Wednesday, September 12, 2007

We’ll Call It Market Research

Stereotyping is BAD. Although very few people reel at the fact that Heineken sponsors Wimbledon and Budweiser sponsors NASCAR, every American knows that only Klansmen and other white males stereotype.

Thus you will understand that, even though this vignette occurred over a month ago, I’m still processing it. I was sitting in the TOC, a large open room where all conversations are public. I hear, “I’ve never been on food stamps – my daddy was white.” The woman who said this must have noted my minor cardiac arrest, but rather than offer asprin, she said to me, “Sir, you probably don’t even know what food stamps are.” “Of course I do.” “How?” she asks. Now everyone knows what food stamps are, and I was slightly taken aback that she would question my cultural awareness. However, saying something like “Some of my best friends were on food stamps,” would not help my case since I have no credibility as a member of an oppressed class, and I have never asked any of my friends if they are. I sarcastically responded, “Oh, I’ve heard stories about them.” She thinks this is hilarious and typical of a white person, so she turns back to the person to whom she was originally talking who has heard our whole conversation and says, “He’s heard stories about food stamps.” I, wanting to know the proper, sensitive way to show that I have knowledge of food stamps in the future ask, “How do you know what food stamps are?” “My mamma’s black.” When you know you can’t win, don’t take the conversation any farther.

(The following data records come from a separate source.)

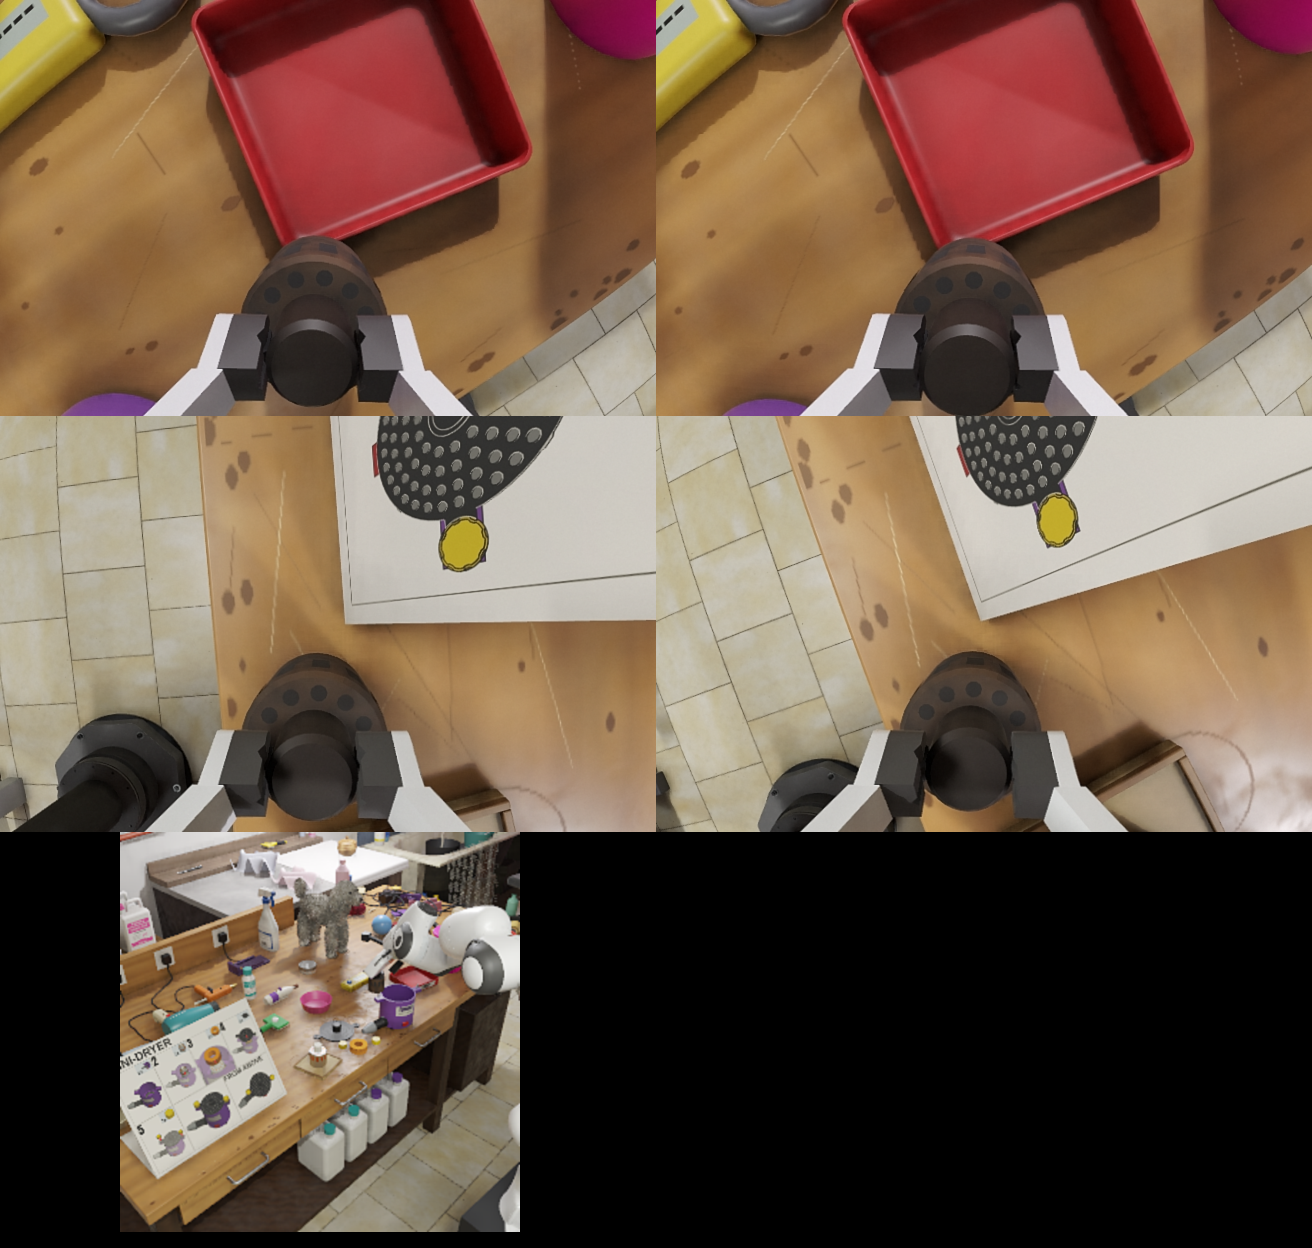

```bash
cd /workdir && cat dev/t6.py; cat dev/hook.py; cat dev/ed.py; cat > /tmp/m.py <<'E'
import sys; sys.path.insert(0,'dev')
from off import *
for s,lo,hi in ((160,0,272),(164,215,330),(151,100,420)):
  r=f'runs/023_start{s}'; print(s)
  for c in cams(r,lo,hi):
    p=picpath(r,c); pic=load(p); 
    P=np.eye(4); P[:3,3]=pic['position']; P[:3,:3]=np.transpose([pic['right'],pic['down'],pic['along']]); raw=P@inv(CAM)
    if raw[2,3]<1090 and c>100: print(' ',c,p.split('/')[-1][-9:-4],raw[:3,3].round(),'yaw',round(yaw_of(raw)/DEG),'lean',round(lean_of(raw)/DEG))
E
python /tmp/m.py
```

Even though stereotyping is BAD, it can be funny when the stereotype fits too well. Chief and I were out doing some last minute maintenance at 8:00 with just the crew of the truck, a sergeant and two privates. We get to chatting and the sergeant volunteers that he was pretty upset when he found out he had been assigned a female gunner (evil, and I don’t approve of that viewpoint), but he says, the first time she came out to the truck she was carrying the fifty caliber machine gun and the extra barrels, no small feat. Before they got on the road the first time, he asked if she had checked her head space and timing, standard machine gun checks, and she snapped back that she knew how to operate her @#%$ machine gun. The sergeant clearly approved of his gunner and her competence. She lit up a cigarette, and since I feel like an old man around most soldiers, I felt compelled to give her a hard time about it as I do for all soldiers under twenty who smoke. I asked her how long she had been smoking, and she said since she was eight. I gave her that “are you kidding me?” look and she said that was nothing – she had started dipping when she was four. Her brothers started her on cigarettes, but her dad started her on Red Man. Is anyone surprised that she came from Okiefenokee, Georgia, population 200, rather than Manhattan?

2 comments:

Anonymous said...

Don't underestimate a woman's powers, wether handling a machine gun or a peanut butter knife

spanks. said...

for some reason i feel strangely compelled to meet that young lady...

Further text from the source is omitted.